Getting multiplayer servers set up for games is a challenge, on top of all the work that goes into making games themselves. There’s an awful lot to contemplate, including the type of hardware, how many players to expect, the sorts of matchmaking types to support and an awful lot more. It’s why dedicated servers that run in the cloud – on systems like Amazon’s Web Services and Microsoft’s Azure – have become increasingly popular. They’re easier to deploy and are incredibly scalable, meaning developers and publishers don’t have to outlay nearly as much for dedicated hardware.

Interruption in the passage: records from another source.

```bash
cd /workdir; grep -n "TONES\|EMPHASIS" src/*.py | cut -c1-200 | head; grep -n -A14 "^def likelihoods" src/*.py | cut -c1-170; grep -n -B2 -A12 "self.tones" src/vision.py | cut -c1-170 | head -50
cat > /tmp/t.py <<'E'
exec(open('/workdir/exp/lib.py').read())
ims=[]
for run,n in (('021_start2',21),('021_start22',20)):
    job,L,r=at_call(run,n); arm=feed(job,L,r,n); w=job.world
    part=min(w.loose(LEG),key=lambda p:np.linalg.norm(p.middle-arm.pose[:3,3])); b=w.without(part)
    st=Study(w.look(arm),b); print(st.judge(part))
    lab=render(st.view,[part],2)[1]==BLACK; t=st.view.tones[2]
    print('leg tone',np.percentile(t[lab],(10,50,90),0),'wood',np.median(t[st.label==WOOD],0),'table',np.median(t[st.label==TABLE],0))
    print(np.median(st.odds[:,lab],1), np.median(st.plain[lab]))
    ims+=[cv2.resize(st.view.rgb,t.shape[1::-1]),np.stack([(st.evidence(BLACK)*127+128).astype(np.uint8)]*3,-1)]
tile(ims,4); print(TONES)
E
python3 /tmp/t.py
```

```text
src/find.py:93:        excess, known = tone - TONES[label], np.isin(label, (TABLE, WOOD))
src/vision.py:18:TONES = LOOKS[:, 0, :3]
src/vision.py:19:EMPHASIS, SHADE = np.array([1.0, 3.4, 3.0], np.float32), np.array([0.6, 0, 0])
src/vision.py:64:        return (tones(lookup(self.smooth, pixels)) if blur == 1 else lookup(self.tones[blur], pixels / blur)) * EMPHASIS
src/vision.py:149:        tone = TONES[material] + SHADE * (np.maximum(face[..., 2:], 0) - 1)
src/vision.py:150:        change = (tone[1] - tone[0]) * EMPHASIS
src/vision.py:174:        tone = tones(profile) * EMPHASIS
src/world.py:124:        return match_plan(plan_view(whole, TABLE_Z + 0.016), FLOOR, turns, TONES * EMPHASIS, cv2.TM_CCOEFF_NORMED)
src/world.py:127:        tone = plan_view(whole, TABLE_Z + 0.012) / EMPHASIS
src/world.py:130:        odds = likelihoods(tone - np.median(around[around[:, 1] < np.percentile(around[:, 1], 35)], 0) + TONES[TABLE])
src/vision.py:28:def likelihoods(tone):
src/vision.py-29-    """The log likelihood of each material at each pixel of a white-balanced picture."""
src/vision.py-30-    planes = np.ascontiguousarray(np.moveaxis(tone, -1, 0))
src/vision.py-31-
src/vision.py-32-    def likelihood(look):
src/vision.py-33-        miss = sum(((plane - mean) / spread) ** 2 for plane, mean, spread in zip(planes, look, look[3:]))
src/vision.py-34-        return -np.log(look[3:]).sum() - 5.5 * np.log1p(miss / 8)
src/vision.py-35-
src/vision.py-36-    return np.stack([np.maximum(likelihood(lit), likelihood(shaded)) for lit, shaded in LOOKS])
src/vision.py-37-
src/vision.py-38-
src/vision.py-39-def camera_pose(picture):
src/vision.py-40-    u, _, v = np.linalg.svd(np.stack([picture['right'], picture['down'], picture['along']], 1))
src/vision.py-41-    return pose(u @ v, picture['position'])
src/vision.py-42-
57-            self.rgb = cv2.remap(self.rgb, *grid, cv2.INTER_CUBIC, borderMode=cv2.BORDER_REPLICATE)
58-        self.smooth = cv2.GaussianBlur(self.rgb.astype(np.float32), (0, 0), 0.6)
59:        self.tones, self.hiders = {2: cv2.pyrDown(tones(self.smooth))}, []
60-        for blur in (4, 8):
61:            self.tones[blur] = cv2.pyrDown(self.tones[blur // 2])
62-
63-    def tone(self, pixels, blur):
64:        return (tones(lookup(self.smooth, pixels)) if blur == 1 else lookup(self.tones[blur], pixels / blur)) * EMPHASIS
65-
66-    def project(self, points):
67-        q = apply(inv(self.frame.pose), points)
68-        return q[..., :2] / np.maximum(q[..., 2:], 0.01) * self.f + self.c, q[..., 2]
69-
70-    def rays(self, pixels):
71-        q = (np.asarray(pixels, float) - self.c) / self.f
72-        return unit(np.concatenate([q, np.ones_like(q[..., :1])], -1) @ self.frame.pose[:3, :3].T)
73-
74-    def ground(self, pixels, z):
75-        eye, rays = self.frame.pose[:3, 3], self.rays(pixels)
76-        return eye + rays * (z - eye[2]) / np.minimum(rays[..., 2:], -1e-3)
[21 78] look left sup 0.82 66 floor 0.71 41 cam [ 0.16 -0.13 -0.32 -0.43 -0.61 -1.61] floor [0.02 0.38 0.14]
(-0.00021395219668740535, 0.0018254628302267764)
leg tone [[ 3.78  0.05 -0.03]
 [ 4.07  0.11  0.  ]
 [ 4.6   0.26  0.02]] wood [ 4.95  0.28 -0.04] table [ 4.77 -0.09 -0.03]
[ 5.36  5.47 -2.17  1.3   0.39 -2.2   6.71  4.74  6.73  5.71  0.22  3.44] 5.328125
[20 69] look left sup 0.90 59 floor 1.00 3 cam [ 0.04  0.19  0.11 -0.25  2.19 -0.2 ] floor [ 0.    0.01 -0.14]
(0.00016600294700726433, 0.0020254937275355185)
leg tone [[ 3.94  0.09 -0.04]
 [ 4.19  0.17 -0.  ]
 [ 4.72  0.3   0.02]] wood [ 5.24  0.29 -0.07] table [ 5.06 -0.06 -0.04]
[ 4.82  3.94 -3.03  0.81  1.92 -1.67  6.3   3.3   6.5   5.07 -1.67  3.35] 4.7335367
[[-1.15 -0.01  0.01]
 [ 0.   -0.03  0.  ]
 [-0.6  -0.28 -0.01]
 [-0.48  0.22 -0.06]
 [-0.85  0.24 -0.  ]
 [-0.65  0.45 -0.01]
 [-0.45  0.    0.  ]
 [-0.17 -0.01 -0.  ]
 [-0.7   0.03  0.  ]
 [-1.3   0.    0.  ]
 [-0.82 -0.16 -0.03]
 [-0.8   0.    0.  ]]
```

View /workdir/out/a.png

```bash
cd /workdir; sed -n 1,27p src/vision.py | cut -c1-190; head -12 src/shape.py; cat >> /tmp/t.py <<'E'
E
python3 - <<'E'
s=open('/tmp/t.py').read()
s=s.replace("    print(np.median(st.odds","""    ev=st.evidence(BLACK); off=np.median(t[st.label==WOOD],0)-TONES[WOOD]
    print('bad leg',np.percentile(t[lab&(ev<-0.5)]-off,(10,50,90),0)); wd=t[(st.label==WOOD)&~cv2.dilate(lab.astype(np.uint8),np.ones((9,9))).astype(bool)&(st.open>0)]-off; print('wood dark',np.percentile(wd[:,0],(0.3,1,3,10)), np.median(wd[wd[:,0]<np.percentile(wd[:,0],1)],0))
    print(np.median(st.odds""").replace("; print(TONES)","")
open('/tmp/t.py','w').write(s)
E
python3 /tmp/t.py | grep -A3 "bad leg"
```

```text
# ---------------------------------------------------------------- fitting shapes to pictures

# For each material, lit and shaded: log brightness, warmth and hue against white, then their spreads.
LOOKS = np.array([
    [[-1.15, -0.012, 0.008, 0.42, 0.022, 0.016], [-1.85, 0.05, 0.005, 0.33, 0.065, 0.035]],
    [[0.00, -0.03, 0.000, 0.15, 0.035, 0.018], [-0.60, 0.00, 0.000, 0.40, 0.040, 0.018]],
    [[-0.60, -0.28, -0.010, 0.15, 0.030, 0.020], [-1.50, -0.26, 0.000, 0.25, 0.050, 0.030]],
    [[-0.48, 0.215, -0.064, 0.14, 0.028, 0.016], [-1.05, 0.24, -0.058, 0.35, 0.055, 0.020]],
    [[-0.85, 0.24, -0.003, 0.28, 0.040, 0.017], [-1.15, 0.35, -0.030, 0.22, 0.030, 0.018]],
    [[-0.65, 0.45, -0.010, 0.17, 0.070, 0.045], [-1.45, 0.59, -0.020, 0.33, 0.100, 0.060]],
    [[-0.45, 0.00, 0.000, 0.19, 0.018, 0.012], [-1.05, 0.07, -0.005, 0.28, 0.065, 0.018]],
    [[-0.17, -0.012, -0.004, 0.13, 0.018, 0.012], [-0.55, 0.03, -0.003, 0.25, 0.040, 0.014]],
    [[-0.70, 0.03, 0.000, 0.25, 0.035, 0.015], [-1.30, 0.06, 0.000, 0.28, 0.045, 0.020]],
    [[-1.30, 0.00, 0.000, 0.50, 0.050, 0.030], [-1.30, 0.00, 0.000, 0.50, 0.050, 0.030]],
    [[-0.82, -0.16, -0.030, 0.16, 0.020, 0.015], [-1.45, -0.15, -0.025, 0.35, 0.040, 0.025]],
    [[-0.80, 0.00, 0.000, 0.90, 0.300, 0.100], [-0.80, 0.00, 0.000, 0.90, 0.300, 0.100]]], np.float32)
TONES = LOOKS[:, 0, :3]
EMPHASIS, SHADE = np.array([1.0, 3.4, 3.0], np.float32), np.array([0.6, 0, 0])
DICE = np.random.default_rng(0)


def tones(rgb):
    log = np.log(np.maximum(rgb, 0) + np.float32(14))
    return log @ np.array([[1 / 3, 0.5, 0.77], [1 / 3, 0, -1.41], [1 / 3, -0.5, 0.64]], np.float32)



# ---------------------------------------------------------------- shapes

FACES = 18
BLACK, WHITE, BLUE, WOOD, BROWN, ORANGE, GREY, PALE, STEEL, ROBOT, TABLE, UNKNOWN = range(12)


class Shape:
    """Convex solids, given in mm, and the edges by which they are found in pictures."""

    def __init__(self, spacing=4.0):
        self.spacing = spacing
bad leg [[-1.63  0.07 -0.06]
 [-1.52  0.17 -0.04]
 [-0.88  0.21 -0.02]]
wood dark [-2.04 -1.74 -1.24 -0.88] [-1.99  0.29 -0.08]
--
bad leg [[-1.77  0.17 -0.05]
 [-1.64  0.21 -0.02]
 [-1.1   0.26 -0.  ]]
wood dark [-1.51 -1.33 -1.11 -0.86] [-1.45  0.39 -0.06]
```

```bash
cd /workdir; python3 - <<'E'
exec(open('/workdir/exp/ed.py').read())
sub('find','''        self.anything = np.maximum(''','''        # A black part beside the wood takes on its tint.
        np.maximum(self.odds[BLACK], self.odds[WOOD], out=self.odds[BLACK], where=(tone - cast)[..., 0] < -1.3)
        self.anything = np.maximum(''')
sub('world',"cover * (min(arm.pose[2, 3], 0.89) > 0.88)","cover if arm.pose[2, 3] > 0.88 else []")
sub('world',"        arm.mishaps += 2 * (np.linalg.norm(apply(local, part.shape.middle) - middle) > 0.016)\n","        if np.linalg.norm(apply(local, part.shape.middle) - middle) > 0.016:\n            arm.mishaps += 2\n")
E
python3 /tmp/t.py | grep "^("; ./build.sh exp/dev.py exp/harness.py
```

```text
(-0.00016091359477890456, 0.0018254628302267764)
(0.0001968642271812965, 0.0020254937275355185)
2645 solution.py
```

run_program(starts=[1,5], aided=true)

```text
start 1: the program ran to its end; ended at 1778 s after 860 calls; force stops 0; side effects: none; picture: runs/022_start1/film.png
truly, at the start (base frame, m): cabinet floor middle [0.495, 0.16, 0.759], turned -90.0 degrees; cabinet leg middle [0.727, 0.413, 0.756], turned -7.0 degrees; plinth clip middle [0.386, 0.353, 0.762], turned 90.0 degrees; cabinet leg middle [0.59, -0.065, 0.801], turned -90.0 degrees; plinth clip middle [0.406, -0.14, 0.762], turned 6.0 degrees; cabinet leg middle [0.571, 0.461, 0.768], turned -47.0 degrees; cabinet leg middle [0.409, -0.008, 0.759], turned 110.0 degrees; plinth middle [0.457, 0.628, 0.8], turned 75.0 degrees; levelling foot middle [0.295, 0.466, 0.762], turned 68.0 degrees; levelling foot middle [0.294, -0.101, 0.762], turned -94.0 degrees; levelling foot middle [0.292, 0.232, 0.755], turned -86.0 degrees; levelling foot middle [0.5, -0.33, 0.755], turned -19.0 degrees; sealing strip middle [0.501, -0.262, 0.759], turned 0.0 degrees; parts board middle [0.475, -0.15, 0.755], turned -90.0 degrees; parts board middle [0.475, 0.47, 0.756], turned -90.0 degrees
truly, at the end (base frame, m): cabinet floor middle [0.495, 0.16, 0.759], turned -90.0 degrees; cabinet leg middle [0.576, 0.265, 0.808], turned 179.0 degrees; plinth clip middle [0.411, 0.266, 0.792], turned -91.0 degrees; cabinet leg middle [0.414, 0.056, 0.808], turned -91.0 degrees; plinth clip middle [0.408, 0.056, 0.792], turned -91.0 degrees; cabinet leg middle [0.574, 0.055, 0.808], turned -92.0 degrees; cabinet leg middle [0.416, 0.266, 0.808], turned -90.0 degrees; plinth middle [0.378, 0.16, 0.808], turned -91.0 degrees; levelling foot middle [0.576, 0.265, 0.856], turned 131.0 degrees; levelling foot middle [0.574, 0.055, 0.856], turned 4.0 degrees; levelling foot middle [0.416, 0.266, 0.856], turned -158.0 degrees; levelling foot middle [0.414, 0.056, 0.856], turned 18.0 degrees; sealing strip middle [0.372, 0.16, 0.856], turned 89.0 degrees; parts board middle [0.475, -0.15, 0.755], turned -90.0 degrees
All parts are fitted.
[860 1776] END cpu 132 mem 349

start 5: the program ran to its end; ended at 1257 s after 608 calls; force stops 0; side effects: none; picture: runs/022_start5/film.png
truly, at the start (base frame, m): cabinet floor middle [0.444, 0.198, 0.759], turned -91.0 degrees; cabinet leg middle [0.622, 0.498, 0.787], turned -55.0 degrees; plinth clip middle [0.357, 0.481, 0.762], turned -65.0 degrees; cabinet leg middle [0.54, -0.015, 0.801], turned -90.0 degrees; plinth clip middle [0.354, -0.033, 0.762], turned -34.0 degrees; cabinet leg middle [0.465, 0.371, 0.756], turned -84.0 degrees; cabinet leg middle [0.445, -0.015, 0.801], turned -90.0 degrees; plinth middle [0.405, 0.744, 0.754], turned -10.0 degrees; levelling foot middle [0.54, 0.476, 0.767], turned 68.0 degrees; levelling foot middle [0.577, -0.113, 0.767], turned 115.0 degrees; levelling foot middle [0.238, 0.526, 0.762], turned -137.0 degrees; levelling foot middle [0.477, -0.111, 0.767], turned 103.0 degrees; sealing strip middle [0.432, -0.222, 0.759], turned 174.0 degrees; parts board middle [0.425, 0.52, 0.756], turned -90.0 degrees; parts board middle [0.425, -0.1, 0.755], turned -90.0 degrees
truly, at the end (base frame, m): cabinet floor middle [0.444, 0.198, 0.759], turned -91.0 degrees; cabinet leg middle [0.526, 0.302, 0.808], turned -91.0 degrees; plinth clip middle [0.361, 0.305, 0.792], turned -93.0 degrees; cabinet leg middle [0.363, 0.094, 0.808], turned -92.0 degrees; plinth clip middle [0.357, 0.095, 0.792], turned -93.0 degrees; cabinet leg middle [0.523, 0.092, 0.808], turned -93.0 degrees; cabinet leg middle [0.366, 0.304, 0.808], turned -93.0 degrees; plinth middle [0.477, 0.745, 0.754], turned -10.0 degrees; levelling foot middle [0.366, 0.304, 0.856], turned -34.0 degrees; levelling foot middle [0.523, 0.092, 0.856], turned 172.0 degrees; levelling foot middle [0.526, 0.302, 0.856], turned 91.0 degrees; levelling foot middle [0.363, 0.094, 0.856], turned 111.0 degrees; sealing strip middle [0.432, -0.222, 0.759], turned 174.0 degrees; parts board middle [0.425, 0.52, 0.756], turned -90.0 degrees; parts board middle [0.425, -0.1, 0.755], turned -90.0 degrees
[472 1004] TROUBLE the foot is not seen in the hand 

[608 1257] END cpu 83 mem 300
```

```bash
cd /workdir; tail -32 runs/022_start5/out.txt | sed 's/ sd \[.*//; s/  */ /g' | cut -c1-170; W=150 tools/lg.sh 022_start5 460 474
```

Right now, Amazon’s AWS is the more popular of the two when it comes to game servers. Microsoft wants to change that.
Earlier this year, the company bought PlayFab, a tech company that’s a “backend platform provider of services to build, launch and grow cloud-connected games.” At the time of the acquisition, many of PlayFab’s services ran atop AWS, but they’re moving them to Azure. The whole point of it is to help developers focus on making games, leaving the nitty-gritty of server deployment to the cloud. And now, Microsoft has launched a preview of PlayFab Multiplayer Servers for developers. It’s a new Azure-based service that’ll provide dynamic, scaling servers for game developers.
Here are the benefits:
- Dynamically respond to player demand by efficiently scaling custom multiplayer servers as containerized apps on Azure virtual machines. Only pay for Azure resources necessary for gameplay plus a small pool of stand-by servers to handle bursts in demand.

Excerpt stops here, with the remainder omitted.